Anywho, enough chatter. Back to the matter at hand. The best advice I've ever received that I haven't taken?
“Keep your mouth shut.”
That's right. I'll bet even you have failed to heed those immortal words and have regretted that failure subsequently.
In my case, while I'm sure my mother said it most often, it was my father's emphasis on the “shut” that sticks to my gray matter like gum tomy shoe. A close cousin was “Never volunteer for anything.” Both homilies a direct result of his experiences during World War II in the Navy and in the business world. They were right up there in the pantheon of virtues with “keep your nose clean,” “keep your pants on,” “nose to the grindstone,” and, “always get out before her husband comes home.”
Nobody told me a personal philosophy should be logically consistent until college.
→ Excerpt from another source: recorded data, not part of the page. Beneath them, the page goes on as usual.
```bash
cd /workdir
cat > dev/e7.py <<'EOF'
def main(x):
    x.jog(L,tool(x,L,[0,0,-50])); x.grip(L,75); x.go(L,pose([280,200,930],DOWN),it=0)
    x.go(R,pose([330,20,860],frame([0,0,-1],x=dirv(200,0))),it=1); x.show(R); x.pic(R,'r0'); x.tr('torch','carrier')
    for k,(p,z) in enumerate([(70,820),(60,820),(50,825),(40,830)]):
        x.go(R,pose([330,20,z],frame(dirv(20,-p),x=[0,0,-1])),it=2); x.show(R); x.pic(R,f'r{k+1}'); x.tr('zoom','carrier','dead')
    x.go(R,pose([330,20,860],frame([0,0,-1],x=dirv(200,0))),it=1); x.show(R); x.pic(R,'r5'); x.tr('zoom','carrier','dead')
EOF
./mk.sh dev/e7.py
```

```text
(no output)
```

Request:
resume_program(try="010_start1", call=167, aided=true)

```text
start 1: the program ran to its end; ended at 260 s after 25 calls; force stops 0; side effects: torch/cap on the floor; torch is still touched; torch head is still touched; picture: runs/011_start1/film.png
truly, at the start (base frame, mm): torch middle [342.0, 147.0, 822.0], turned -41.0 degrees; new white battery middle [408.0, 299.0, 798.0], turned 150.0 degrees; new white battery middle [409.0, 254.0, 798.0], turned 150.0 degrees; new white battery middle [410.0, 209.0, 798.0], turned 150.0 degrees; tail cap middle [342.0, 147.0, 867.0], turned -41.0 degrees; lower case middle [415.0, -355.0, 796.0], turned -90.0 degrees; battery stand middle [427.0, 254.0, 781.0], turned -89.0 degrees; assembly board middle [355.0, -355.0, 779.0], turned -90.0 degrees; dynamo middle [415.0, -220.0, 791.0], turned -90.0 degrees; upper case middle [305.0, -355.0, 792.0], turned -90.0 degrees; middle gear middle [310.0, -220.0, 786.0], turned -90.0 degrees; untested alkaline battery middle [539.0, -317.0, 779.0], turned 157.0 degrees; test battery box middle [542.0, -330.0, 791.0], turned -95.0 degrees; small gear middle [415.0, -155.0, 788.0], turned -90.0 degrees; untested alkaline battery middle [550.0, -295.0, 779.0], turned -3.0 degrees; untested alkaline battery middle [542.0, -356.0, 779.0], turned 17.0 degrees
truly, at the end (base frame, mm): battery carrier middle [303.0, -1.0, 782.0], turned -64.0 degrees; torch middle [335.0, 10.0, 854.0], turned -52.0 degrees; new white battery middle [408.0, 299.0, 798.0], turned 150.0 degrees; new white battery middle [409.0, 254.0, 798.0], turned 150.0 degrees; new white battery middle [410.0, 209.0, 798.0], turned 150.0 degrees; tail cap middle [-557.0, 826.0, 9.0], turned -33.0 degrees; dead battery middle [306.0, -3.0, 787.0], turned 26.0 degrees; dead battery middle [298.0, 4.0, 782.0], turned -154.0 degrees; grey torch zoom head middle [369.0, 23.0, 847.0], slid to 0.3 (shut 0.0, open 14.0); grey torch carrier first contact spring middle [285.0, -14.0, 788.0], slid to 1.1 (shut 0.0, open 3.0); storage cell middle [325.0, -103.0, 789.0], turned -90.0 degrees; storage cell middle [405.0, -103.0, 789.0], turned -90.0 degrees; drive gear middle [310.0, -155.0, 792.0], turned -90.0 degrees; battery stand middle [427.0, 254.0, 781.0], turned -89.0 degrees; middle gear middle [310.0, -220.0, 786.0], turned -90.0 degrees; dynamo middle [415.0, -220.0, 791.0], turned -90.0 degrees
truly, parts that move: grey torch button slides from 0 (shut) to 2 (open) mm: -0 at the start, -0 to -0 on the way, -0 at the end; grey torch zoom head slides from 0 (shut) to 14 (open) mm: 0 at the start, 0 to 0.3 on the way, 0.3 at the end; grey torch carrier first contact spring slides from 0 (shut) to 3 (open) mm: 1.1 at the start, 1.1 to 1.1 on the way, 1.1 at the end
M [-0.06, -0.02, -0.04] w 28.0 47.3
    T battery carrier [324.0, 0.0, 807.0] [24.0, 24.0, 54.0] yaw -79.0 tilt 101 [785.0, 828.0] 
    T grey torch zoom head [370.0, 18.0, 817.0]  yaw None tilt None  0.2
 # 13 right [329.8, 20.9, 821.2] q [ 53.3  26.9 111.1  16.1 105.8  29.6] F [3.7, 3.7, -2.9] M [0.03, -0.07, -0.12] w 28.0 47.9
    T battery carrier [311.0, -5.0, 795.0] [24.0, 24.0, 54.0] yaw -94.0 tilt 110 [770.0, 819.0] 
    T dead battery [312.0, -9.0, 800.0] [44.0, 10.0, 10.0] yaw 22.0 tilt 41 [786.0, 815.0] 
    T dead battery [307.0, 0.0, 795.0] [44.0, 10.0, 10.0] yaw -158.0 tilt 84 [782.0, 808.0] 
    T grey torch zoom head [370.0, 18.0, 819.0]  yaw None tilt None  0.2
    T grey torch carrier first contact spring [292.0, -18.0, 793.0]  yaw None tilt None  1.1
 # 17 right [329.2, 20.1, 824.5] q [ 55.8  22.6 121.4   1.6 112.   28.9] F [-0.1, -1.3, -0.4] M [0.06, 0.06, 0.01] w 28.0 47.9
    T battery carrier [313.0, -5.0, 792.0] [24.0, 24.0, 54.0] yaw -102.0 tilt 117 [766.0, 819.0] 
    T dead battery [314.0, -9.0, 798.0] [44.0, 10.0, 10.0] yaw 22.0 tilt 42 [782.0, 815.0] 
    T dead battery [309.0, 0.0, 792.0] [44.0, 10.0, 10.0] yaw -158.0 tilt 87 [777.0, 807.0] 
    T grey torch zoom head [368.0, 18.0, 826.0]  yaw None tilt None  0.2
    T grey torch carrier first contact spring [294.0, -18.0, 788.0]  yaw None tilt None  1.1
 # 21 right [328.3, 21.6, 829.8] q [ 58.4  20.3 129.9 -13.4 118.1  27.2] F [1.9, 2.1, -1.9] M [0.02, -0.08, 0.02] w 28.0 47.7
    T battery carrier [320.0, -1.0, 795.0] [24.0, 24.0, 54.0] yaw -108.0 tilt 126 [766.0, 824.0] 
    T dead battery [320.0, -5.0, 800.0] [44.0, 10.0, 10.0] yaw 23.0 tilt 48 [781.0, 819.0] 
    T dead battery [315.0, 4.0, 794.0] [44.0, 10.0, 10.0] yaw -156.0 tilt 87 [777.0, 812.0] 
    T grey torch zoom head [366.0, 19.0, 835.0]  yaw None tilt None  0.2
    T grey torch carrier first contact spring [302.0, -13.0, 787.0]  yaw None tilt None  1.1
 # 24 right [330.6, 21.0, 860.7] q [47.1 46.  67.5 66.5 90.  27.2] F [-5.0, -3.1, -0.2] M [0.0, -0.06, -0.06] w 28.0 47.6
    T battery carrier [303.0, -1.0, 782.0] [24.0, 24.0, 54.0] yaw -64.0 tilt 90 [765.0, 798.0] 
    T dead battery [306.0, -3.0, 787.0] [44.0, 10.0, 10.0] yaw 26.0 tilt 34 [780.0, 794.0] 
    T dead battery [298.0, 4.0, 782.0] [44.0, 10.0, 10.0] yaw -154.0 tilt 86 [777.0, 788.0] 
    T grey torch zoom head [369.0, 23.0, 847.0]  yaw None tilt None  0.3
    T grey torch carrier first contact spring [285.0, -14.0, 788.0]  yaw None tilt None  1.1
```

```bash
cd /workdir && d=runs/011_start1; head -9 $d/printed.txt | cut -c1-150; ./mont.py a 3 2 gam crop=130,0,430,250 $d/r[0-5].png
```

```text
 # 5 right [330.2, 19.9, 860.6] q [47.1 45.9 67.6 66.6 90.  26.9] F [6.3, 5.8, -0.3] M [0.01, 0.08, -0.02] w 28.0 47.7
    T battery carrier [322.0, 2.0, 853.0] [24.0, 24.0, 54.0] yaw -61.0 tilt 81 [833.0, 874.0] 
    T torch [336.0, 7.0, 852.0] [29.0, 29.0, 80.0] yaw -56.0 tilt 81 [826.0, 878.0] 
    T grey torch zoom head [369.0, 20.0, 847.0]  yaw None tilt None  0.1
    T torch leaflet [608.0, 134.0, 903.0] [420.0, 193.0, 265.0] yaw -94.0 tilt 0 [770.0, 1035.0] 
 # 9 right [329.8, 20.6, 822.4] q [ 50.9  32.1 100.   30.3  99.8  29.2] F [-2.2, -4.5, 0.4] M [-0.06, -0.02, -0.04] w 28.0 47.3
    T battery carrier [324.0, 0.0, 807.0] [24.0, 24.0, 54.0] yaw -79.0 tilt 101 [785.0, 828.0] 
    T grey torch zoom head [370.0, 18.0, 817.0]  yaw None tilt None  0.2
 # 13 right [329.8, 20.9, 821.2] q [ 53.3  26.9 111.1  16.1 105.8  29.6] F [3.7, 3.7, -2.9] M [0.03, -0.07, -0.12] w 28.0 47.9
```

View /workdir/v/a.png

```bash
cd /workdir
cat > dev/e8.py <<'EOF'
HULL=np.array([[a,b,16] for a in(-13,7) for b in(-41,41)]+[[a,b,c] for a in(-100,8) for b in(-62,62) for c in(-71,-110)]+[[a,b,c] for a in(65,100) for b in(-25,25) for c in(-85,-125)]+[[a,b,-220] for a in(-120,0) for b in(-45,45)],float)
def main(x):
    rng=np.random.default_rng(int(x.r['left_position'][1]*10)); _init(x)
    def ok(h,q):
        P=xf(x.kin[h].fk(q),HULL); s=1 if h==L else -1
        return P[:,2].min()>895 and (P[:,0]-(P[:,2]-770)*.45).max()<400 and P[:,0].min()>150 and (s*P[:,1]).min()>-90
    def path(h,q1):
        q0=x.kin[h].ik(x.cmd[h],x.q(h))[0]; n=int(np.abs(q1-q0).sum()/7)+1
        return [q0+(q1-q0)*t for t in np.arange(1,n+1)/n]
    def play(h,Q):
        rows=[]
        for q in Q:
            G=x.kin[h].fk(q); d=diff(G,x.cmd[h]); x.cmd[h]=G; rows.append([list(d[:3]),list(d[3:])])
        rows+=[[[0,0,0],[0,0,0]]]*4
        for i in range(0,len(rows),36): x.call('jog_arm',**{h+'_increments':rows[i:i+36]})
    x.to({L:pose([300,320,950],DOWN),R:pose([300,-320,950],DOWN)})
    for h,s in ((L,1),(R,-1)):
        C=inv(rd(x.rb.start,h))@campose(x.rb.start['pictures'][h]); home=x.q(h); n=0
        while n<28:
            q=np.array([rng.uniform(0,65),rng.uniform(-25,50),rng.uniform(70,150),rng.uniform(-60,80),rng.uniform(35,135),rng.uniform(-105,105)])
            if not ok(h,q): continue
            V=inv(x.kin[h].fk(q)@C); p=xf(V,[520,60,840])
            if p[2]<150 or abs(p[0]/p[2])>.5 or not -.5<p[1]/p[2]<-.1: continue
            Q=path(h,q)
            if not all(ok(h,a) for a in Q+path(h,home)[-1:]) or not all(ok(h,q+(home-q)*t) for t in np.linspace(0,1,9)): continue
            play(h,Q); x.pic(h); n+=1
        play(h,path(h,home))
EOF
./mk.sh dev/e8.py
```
By then, it was too late, if you know what I mean.
Sad to say, I have been a failure in the 'keep your mouth shut' department. I was a mere youth when I started opening my mouth in earnest, first battling my father's antebellum attitude towards Negroes, then later, assisting with voter registration drives, protesting the hamstringing of the military in Vietnam and later the war as a whole. None of them activities designed to earn bonus points with the old man.
While I mellowed some in my my late twenties, early thirties, I was back to inserting foot in mouth even before America lost it's collective mind and elected a freaking actor to the White House. Then we have the spectre of George Bush, Slick Willy Clinton and Dubya – I haven't been silent since.
So far, all this verbal mastication has cost me most of my “friends,” many opportunities, several jobs and clients, as well as peace of mind and pieces of
And so it goes...
Who says old dogs can learn new tricks? Just don't ask them to hold their tongue.
By the way, I'm rather fond of haggis. But one clarification. You forgot oats. One doesn't use rolled oats – they'd produce a mushy, gelatinous blob when cooked. No, one uses steel-cut oats which retain their oat texture and goodness without becoming starchy in the pudding, assuming you toast them well in an iron skillet. Really.